Intravitreal implants beneficial

March 1, 2011

Local therapy with intravitreal sustained-release implants may have a place in the management of ocular infectious and inflammatory diseases, especially when the benefits are weighed against those involved with systemic therapy for patients.

"It has been known for a long time that there are definite advantages to local therapy for these diseases," said Dr. Dunn at the 23rd annual Current Concepts in Ophthalmology meeting, held in association with Ophthalmology Times. "These advantages include the ability to get higher levels of drug inside the eye than can be achieved with systemic therapy; the ability-in some cases-to find sustained-release delivery; and the absence of systemic side effects.

"There are a number of different diseases for which local steroid delivery may be very effective, not just for the diseases themselves but for their complications as well," said Dr.

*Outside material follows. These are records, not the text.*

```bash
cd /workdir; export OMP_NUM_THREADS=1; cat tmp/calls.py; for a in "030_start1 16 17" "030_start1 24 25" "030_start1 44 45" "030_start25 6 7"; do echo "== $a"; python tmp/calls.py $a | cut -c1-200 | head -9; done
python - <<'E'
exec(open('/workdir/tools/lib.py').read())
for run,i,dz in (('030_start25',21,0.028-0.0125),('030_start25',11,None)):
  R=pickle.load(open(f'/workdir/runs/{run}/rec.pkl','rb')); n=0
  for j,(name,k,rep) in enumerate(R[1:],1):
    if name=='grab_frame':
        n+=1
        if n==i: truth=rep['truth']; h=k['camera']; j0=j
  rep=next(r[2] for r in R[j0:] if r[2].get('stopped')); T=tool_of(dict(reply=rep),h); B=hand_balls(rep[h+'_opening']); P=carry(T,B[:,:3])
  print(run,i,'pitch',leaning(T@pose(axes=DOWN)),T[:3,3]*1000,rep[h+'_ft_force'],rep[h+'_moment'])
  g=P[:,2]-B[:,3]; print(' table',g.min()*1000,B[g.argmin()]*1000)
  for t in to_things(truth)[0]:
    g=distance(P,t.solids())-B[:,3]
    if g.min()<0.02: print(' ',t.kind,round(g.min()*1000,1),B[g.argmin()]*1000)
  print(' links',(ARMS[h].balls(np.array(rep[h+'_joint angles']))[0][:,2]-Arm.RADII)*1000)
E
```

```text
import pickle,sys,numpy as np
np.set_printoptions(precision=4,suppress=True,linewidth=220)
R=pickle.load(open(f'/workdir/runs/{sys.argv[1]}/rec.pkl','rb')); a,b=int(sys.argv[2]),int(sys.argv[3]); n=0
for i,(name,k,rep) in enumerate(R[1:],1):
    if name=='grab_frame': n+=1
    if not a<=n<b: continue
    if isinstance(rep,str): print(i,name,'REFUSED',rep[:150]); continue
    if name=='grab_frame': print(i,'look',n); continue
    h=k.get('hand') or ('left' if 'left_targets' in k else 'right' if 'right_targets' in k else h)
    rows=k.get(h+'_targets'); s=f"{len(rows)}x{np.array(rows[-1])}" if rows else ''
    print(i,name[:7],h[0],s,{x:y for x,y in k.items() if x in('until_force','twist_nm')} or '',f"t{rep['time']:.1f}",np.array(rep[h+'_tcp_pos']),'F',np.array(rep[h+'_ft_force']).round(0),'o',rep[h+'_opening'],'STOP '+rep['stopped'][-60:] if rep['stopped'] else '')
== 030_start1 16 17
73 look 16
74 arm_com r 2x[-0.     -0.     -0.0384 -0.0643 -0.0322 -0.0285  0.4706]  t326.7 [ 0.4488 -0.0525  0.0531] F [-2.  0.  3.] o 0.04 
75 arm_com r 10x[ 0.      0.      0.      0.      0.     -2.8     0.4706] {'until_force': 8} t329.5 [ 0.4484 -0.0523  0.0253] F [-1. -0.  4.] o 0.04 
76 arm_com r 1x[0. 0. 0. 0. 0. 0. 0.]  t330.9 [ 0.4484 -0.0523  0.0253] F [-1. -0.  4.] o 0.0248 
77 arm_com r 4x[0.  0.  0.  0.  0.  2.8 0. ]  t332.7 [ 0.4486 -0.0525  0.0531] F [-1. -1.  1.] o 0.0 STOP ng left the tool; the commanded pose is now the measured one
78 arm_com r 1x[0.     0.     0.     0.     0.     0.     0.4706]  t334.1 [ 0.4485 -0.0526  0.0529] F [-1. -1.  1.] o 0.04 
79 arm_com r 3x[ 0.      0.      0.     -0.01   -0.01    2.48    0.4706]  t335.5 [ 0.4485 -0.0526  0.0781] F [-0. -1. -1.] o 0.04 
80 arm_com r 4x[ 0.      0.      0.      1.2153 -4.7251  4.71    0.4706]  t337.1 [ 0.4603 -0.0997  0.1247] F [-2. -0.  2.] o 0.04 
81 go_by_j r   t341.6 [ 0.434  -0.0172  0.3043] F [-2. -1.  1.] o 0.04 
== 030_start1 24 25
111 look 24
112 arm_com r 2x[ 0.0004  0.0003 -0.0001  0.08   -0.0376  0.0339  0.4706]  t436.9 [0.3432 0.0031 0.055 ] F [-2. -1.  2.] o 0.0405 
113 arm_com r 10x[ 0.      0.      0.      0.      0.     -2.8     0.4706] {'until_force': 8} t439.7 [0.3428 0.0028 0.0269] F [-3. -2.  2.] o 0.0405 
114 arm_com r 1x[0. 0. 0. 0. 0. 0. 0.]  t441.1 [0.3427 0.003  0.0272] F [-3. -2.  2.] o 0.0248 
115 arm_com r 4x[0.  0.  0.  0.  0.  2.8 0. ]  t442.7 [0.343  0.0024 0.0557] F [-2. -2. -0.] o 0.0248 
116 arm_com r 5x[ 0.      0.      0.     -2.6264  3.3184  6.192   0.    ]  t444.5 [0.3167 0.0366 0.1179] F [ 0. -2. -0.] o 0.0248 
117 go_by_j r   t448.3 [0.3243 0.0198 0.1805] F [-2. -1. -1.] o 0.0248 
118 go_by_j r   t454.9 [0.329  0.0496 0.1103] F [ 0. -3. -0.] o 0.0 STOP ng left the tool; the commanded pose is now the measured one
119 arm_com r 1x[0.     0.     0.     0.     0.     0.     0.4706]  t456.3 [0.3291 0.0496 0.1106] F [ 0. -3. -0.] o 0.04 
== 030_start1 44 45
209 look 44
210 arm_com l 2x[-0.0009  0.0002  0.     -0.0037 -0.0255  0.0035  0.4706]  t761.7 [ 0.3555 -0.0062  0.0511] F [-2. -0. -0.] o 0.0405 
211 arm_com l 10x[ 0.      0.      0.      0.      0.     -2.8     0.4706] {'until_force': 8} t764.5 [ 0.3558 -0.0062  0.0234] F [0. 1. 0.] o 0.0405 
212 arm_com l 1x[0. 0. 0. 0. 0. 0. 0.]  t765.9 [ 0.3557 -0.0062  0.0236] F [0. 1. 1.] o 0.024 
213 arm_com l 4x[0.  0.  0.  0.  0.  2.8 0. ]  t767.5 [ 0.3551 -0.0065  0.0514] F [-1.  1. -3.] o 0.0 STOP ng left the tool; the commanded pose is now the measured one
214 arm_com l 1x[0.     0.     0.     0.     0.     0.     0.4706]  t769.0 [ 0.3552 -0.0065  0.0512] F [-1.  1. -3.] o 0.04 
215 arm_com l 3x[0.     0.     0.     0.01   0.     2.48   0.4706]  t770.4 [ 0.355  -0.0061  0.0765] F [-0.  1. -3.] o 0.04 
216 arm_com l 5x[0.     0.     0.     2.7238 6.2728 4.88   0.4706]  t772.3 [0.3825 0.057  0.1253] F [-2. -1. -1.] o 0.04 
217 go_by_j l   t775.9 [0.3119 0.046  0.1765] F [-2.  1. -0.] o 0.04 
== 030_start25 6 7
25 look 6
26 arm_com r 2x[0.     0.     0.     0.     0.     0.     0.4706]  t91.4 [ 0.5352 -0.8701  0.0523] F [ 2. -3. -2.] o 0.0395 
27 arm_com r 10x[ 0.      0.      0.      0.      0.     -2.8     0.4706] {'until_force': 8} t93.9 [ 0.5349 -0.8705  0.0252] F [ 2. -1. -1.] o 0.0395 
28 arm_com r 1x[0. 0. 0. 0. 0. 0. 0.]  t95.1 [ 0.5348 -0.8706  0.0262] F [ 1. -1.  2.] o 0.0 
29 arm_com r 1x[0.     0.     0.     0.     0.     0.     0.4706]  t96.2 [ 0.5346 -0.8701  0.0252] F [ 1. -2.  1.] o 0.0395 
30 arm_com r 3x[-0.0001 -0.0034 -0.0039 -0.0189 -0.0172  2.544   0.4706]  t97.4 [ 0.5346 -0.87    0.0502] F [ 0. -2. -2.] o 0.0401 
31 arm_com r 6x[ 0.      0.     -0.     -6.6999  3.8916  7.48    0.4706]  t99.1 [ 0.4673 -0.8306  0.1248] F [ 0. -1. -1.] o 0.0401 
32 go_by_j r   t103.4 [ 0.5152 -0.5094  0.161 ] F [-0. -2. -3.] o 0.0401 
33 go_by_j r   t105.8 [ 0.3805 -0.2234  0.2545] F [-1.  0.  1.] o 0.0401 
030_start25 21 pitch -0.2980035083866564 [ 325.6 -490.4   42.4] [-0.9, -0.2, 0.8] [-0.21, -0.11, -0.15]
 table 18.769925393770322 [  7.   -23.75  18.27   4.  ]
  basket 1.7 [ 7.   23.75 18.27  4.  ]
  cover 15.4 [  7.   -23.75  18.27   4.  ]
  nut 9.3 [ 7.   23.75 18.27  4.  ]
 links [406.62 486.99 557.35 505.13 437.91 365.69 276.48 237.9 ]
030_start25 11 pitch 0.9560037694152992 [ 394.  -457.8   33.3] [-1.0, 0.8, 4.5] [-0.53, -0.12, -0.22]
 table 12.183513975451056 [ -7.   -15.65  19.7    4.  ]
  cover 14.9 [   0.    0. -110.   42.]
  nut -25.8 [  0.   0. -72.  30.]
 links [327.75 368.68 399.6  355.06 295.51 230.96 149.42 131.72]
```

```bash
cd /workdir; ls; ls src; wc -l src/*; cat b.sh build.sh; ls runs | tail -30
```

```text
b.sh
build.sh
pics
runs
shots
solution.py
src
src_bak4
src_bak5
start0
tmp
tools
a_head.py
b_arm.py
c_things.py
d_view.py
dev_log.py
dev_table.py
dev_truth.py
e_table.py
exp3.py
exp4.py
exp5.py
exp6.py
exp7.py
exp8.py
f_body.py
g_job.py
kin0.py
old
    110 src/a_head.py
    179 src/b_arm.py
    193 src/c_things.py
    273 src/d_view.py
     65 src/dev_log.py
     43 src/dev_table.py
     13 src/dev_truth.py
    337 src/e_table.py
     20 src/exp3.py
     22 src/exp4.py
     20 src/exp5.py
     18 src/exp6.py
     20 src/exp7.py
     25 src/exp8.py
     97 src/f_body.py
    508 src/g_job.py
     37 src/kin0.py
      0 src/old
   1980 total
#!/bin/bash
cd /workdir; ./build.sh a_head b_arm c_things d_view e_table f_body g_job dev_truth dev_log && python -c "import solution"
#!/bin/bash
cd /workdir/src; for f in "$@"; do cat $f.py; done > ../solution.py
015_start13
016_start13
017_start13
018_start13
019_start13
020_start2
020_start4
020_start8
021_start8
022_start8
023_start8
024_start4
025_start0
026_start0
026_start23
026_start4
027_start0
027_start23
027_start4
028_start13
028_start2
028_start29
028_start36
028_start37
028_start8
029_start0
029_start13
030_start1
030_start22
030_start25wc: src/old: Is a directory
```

Dunn, associate professor of ophthalmology, Wilmer Eye Institute, Johns Hopkins University School of Medicine, Baltimore. "These include macular edema and possibly choroidal neovascularization."

Currently, there are two FDA-approved sustained-release implants: the fluocinolone acetonide intravitreal implant (Retisert, Bausch + Lomb) and the dexamethasone implant (Ozurdex, Allergan).

The fluocinolone acetonide implant contains a 0.59-mg pellet attached to a polyvinyl alcohol bio-inert strut that is sutured to the sclera. Each implant provides about 2.5 years of active drug delivery. The drug-release rate is higher in the first month, and then stabilizes thereafter.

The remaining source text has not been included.